Attention Discrimination: Theory and Field Experiments
CERGE-EI Working Paper Series No. 499
49 Pages Posted: 22 Dec 2013
Date Written: December 1, 2013
Abstract
We link two important ideas: attention is scarce and a lack of information about an individual drives discrimination in selection decisions. We model how knowledge of ethnicity influences allocation of attention to available information about an applicant. When only a small share of applicants is accepted, negative stereotypes are predicted to lower attention, while the effect is opposite when most applicants are accepted. We test for such “attention discrimination” in two field experiments.

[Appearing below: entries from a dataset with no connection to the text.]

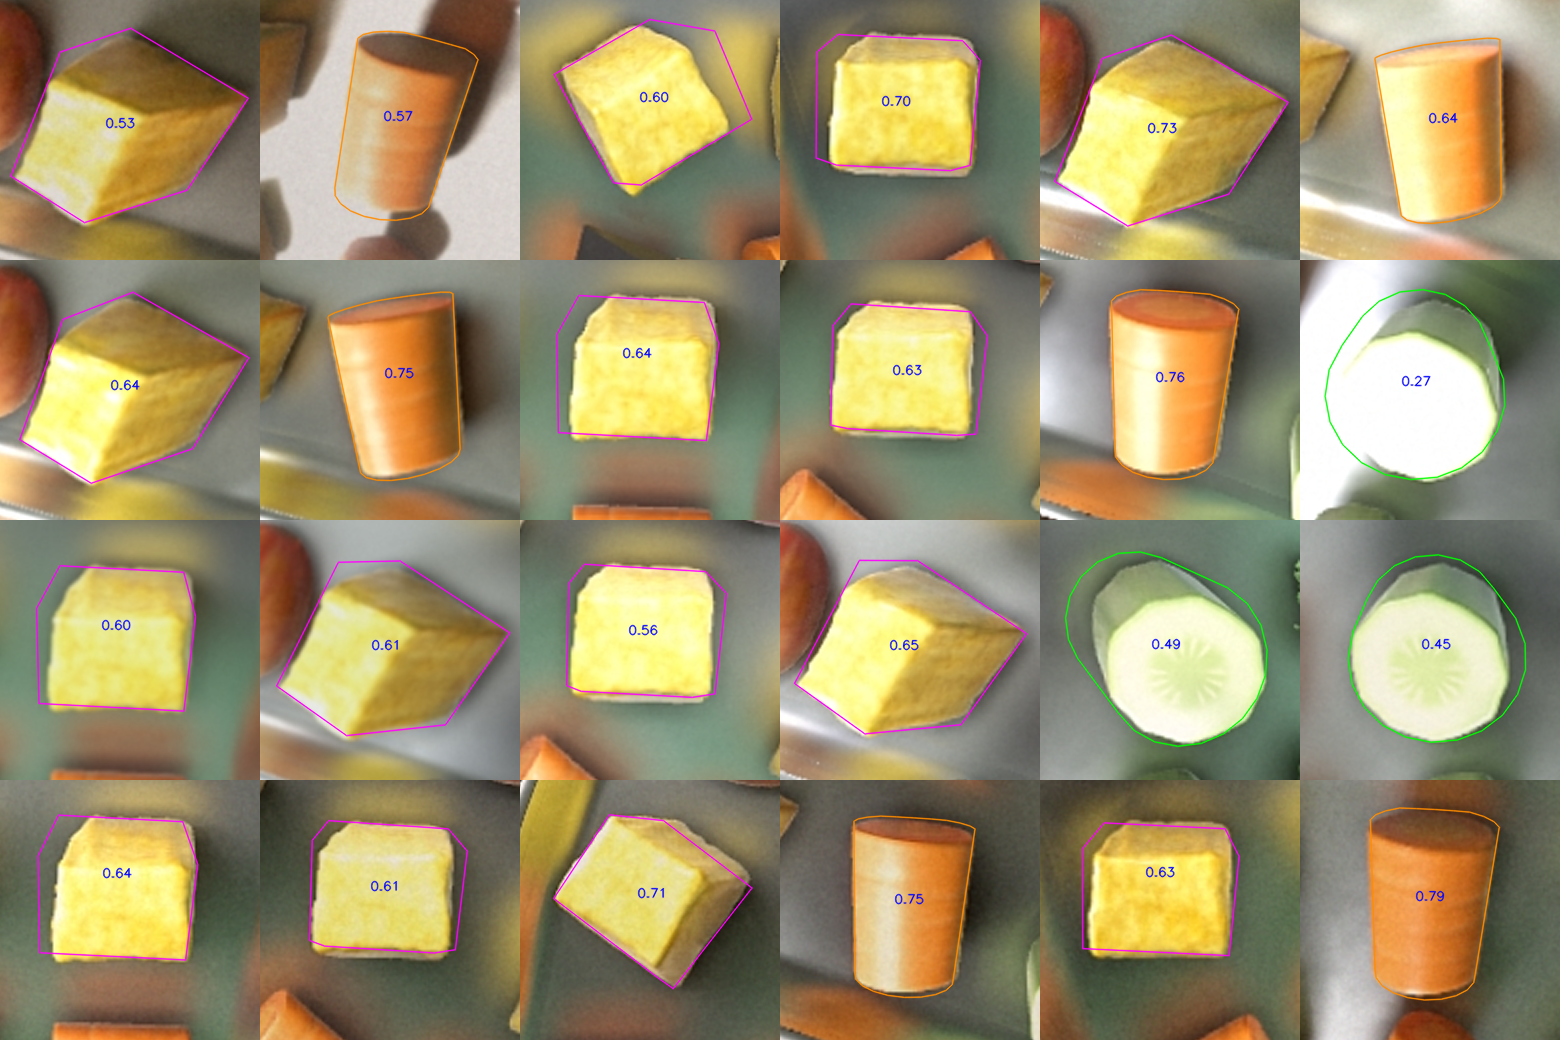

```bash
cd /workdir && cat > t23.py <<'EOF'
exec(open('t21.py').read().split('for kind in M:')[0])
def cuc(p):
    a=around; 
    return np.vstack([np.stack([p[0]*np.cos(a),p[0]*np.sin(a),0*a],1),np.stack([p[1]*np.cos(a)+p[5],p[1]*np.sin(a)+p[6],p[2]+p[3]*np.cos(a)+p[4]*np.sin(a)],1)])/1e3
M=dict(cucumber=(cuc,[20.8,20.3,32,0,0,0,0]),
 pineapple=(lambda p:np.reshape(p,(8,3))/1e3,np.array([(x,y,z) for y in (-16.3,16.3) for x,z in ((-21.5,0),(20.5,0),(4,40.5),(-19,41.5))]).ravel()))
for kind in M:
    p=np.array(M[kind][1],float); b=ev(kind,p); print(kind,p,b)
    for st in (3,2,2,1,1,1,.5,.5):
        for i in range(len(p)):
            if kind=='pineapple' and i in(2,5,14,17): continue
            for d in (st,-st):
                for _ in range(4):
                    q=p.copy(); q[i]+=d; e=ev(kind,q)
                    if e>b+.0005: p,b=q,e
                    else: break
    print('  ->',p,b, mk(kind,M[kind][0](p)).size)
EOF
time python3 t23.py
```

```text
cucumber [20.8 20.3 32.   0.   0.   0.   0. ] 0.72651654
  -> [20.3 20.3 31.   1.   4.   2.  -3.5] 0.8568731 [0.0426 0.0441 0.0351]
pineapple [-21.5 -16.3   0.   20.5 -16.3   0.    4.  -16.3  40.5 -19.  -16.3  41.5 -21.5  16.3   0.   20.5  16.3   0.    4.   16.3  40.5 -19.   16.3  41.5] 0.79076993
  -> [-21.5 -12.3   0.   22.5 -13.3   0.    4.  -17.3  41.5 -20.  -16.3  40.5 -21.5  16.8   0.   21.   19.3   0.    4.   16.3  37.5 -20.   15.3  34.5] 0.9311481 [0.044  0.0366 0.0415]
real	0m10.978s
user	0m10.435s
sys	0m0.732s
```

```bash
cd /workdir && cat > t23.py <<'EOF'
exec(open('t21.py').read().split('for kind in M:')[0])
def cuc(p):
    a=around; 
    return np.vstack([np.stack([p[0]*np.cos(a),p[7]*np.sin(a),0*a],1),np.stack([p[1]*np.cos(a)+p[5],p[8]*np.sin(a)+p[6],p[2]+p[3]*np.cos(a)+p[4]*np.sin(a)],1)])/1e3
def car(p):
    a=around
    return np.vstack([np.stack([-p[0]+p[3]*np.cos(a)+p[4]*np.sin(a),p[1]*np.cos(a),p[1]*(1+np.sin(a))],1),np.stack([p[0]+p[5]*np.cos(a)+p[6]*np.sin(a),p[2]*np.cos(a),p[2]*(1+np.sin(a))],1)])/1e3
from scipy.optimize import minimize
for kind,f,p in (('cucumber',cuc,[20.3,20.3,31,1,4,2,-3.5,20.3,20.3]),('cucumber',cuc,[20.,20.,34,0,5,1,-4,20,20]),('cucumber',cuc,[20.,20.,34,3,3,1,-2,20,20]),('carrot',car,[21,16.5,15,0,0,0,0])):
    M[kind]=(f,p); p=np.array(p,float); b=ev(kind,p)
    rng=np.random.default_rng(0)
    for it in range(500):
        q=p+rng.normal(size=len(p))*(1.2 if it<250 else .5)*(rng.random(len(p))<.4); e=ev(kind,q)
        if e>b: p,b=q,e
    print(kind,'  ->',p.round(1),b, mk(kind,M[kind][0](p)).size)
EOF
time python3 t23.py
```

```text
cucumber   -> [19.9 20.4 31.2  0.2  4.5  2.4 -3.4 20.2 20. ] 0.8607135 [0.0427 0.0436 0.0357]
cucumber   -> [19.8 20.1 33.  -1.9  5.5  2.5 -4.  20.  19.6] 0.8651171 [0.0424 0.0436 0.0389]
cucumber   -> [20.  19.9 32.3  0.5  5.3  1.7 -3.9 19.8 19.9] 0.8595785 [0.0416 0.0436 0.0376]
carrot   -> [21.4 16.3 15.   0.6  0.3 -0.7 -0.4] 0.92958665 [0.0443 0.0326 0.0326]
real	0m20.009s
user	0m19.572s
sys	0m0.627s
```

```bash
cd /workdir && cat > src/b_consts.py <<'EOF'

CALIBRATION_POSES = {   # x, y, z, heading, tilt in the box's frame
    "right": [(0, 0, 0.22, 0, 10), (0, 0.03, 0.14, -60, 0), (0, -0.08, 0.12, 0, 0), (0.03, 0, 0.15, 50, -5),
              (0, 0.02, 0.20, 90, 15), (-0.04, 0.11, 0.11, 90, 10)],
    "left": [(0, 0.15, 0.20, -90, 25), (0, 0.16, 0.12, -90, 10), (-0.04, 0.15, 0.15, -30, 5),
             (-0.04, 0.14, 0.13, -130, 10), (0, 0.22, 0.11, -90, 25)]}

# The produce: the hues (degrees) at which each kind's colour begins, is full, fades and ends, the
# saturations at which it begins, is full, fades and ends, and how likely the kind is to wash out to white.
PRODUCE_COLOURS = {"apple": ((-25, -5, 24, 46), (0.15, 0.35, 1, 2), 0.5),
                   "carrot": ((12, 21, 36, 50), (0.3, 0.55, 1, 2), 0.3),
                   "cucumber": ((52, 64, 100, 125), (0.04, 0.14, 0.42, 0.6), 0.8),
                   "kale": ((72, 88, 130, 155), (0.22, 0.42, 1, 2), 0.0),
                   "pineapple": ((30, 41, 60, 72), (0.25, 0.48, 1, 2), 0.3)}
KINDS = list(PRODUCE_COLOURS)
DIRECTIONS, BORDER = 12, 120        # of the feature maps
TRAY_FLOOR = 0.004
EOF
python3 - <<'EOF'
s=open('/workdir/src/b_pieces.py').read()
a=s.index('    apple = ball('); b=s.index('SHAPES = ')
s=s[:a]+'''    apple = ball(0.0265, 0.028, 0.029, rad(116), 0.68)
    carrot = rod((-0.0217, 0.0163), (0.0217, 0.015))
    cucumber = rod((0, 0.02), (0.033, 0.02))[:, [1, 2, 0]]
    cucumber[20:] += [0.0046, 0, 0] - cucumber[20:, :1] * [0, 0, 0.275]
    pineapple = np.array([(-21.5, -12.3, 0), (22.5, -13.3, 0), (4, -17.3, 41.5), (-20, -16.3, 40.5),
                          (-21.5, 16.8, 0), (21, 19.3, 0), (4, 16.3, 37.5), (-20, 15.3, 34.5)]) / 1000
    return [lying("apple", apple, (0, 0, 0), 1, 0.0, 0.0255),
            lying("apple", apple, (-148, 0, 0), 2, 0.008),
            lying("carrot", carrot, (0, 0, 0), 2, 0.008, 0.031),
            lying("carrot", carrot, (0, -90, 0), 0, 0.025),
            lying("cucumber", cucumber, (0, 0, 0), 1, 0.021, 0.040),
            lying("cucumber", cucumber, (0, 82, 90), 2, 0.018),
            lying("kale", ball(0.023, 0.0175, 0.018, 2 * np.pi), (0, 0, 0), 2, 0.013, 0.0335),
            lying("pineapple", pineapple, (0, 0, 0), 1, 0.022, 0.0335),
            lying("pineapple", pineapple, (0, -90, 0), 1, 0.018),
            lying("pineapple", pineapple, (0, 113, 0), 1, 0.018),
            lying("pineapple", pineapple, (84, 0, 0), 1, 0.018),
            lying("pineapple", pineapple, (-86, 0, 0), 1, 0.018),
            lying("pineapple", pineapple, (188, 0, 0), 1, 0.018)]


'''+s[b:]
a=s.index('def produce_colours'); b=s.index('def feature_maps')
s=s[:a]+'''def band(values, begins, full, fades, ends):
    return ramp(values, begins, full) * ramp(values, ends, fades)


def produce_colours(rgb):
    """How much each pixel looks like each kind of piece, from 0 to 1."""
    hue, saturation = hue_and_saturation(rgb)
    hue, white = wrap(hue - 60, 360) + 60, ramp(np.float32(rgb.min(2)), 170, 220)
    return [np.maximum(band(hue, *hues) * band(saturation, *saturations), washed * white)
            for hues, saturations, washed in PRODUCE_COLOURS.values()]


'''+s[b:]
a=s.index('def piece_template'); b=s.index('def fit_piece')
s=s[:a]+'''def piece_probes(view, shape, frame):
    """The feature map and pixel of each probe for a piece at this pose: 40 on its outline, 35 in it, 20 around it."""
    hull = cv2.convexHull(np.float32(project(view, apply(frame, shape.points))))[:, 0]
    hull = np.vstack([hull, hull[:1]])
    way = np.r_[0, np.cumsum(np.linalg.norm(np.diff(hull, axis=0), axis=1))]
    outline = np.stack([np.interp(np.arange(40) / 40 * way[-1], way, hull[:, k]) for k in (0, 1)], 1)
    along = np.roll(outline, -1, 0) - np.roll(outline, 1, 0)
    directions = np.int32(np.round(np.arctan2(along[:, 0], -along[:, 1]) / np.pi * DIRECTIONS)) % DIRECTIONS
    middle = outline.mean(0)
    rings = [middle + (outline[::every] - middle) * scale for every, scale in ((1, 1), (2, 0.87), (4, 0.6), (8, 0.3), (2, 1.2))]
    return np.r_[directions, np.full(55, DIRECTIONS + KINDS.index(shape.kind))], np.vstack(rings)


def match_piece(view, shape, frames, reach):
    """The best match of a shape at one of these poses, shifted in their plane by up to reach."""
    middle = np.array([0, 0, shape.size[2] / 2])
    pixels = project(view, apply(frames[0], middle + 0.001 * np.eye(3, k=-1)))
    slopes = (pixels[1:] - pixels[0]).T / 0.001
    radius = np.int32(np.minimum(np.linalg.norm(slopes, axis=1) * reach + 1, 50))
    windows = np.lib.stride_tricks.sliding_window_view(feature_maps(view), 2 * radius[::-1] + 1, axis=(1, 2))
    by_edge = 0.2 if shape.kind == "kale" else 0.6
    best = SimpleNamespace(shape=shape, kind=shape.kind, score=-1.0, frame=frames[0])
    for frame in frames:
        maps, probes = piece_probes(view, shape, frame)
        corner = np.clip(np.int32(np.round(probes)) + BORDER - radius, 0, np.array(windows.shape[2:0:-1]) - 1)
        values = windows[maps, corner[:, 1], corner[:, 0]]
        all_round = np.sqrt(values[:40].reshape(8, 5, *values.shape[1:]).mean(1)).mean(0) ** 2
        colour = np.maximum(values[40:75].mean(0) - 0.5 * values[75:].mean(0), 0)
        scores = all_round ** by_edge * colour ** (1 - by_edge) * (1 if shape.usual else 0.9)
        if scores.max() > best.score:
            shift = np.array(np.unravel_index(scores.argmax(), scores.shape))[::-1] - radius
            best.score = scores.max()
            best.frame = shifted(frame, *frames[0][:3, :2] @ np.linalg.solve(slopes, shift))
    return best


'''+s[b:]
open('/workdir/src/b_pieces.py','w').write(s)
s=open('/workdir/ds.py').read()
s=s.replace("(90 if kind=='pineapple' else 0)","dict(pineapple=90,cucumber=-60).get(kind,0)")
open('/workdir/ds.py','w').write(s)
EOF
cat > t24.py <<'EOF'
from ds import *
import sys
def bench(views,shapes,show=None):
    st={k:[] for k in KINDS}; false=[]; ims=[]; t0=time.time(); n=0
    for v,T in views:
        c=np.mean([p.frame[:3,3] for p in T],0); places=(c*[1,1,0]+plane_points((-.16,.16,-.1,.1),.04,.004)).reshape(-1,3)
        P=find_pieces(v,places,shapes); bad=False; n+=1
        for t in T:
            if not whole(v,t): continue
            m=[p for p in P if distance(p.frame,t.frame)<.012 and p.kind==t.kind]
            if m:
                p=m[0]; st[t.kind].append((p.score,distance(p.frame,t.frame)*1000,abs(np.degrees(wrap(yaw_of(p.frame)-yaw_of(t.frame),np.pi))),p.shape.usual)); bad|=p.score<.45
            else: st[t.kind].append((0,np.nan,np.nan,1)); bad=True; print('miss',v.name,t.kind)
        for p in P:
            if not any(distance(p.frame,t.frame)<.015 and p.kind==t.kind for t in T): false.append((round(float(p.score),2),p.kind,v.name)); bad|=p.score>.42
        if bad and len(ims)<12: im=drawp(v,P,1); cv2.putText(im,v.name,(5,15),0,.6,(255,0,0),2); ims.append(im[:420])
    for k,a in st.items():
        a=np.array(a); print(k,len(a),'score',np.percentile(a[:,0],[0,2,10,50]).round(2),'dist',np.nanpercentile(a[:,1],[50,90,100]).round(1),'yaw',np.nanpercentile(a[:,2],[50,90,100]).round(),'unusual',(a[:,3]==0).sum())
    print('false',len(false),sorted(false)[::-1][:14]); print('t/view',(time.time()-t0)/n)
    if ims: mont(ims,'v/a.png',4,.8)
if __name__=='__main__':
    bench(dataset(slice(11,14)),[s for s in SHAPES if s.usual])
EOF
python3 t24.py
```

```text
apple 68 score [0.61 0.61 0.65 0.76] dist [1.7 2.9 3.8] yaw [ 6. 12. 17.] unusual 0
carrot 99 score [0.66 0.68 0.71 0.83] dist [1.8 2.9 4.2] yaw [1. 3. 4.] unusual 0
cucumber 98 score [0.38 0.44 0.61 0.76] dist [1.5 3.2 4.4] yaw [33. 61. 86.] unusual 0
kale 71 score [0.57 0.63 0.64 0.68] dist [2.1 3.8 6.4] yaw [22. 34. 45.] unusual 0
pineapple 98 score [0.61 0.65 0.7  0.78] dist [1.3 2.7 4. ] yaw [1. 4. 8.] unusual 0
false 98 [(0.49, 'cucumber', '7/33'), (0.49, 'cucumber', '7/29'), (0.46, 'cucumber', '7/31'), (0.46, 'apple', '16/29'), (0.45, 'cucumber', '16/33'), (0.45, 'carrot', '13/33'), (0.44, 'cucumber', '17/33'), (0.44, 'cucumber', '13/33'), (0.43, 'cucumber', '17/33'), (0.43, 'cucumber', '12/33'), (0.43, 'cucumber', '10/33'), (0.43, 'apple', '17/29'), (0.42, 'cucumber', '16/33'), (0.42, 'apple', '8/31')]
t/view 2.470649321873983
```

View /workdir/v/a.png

We send emails responding to job offers and apartment-rental advertisements and monitor information acquisition, a new feature in this type of experiment. We vary the names of applicants to signal ethnicity and find that minority names are about half as likely to receive an invitation for an apartment viewing or a job interview. The novel finding is that minority names affect the likelihood of resumes being read on the labor market as well as an applicant’s personal website being inspected on the housing market, but the effects are opposite across the two markets. These results support the model's assumption of endogenous attention, which magnifies the role of prior beliefs in discrimination. The model implies persistence of discrimination in selection decisions, even if information about individuals is available and there are no differences in preferences, lower returns to employment qualifications for negatively stereotyped groups, and for policy, the important role of the timing of when a group attribute is revealed.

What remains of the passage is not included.